Le caractère originel, une vie dont ils assumaient personnellement le risque, sans qu'aucune communauté existât à l'avance pour encadrer leur action, cela se retrouve chez Jésus, chez Bouddha, chez Confucius, comme aussi chez Socrate. Tous quatre sont apparus comme les figures exemplaires qu'ils sont en effet, sans s'être donnés eux-mêmes en exemple (le mot « Je suis le chemin, la vérité et la vie » de l'évangile selon saint Jean n'est sûrement pas de Jésus). Mais ils devinrent de tels modèles, ils forgèrent une certaine manière d'être homme, sans que leur apport inépuisable se laissât fixer de manière adéquate en lois ou en pensées. Et c'est ensuite seulement que leur image se transforma jusqu'à pouvoir devenir celle de Dieu.
Pour la quête philosophique, ils sont des hommes. Ils doivent nécessairement, étant des hommes, avoir les limites qui correspondent aux traits particuliers de leur caractère, et leur historicité propre doit les priver d'une validité universelle qui les imposerait à tous. Ils sont plusieurs, il n'y en a pas un dont la valeur soit exclusive et unique. Aussi lorsqu'on voit l'un d'entre eux érigé en absolu comme le seul excluant tous les autres, le vrai en soi, c'est que des croyants ont fait subir à son image une transformation qui la prive de sa simple humanité.

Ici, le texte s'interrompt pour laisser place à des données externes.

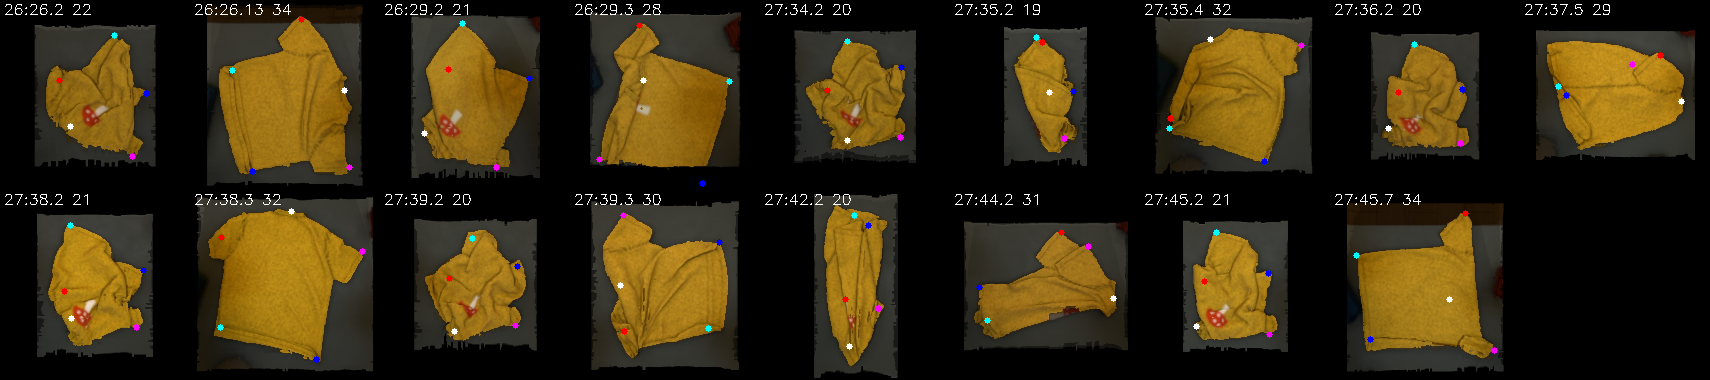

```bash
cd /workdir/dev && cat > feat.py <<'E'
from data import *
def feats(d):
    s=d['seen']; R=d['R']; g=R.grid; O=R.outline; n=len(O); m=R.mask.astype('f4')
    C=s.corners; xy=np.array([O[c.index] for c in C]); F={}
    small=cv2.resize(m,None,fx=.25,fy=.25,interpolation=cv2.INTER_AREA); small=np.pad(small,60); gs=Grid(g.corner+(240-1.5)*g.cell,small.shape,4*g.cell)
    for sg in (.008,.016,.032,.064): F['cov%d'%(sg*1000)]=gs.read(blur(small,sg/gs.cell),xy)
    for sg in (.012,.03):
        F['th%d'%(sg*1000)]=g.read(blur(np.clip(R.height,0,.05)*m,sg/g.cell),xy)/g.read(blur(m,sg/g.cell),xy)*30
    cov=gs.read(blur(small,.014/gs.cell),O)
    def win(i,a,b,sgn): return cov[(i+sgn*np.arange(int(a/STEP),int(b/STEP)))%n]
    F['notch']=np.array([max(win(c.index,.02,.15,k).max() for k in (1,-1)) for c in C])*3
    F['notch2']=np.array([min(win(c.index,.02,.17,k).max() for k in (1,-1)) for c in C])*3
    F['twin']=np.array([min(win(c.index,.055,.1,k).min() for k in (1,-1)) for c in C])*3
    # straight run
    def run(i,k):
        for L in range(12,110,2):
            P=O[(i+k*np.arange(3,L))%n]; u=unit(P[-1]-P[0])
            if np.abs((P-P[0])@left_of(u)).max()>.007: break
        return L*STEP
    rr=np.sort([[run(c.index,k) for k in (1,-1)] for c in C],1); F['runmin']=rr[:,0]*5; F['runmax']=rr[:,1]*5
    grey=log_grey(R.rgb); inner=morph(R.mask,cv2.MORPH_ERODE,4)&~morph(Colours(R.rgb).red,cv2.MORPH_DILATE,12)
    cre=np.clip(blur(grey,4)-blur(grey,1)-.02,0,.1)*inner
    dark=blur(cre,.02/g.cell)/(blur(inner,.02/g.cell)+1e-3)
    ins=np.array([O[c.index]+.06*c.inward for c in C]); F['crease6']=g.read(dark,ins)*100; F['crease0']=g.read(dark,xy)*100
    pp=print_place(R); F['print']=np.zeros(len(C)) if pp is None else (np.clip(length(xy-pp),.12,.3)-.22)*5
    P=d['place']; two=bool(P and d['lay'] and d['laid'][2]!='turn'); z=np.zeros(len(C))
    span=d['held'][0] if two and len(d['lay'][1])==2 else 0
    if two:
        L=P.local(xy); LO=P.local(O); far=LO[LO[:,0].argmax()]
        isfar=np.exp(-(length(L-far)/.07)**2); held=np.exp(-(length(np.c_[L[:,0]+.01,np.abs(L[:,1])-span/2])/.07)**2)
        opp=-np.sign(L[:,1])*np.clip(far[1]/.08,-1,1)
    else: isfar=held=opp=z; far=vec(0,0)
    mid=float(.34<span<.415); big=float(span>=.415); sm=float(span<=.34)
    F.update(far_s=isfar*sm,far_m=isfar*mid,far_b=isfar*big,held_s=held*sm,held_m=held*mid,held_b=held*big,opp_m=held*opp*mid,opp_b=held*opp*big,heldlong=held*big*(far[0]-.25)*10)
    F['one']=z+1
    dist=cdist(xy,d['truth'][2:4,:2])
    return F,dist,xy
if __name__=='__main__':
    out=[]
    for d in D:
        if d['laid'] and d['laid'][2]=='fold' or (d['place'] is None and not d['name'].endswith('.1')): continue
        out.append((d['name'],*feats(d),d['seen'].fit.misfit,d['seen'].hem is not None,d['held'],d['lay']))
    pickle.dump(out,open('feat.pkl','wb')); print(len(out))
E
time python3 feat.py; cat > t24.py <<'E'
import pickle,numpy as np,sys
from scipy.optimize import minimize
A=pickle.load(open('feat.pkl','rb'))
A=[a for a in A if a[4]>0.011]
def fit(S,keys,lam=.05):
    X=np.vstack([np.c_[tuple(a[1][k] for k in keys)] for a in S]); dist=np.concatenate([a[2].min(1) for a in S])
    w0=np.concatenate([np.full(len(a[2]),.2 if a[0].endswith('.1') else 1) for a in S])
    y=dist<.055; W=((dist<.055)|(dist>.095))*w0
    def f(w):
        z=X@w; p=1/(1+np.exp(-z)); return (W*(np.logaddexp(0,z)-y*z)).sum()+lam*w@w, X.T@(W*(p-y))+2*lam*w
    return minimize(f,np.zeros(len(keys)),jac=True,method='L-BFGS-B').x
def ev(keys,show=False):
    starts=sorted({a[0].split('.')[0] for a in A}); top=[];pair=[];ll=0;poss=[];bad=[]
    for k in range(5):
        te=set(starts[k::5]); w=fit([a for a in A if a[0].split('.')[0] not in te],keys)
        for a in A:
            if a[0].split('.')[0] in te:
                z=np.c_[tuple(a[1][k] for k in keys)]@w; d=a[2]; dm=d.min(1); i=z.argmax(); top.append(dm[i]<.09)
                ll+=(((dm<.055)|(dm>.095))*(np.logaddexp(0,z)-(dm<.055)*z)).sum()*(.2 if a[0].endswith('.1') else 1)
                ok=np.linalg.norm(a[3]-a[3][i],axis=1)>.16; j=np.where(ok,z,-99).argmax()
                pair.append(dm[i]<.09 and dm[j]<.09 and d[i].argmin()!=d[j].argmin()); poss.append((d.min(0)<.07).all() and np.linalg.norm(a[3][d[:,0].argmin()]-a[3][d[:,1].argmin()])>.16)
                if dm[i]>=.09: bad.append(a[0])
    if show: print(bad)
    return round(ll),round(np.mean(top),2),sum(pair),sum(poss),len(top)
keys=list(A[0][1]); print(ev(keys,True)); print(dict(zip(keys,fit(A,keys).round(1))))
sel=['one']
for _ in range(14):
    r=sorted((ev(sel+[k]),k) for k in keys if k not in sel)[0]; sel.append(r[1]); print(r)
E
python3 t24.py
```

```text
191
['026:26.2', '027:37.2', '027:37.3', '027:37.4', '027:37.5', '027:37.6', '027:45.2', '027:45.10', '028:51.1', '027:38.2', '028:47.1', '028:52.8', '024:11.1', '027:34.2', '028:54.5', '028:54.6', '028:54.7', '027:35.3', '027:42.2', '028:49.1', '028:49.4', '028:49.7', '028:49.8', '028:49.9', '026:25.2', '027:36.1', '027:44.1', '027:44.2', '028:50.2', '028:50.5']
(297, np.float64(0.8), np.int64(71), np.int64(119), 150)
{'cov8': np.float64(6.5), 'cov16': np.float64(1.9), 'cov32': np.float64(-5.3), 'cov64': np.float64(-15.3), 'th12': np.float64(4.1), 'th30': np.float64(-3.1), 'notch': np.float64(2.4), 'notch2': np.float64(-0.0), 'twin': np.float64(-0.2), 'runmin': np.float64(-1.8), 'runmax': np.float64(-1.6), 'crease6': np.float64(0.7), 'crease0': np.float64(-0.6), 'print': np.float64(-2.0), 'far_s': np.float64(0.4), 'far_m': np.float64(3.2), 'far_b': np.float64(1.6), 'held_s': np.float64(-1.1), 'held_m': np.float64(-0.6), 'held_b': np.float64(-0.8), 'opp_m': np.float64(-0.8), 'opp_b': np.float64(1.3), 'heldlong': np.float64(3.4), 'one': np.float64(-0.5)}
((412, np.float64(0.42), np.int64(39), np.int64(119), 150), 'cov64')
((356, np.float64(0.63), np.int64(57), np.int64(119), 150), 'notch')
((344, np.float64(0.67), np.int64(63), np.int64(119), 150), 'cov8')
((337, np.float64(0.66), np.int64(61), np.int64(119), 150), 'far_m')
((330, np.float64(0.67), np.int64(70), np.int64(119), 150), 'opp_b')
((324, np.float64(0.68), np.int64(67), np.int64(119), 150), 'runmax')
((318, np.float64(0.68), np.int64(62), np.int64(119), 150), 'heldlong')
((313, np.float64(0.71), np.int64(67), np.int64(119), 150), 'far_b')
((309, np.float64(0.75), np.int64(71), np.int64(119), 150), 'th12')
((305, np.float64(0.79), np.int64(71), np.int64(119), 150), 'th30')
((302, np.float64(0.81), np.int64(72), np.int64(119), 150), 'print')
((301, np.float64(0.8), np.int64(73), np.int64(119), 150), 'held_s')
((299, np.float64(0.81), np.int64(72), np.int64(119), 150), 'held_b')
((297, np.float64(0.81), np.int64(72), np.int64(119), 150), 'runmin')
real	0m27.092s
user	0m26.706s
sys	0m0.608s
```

La signification des quatre très grands dans leur réalité, c'est l'expérience fondamentale qu'ils font de la condition de l'homme et la confirmation qu'ils apportent de la tâche qui est la sienne. Ils l'expriment. Cela les amène à poser des questions-limites, auxquelles ils donnent des réponses. Ils ont en commun d'avoir actualisé les ultimes possibilités humaines, mais cet aspect commun n'a pas chez eux une seule et même signification. On ne saurait non plus faire de ces significations diverses un agrégat qui serait le tout de la vérité. Elles ont bien en fait des rapports entre elles puisqu'elles vivent de possibilités humaines sur lesquelles elles s'interrogent et auxquelles elles cherchent à répondre ; mais elles restent cependant disparates, extérieures les unes aux autres, car elles ne peuvent s'unifier en un seul être humain, qui s'engagerait, par exemple, à la fois dans ces voies diverses.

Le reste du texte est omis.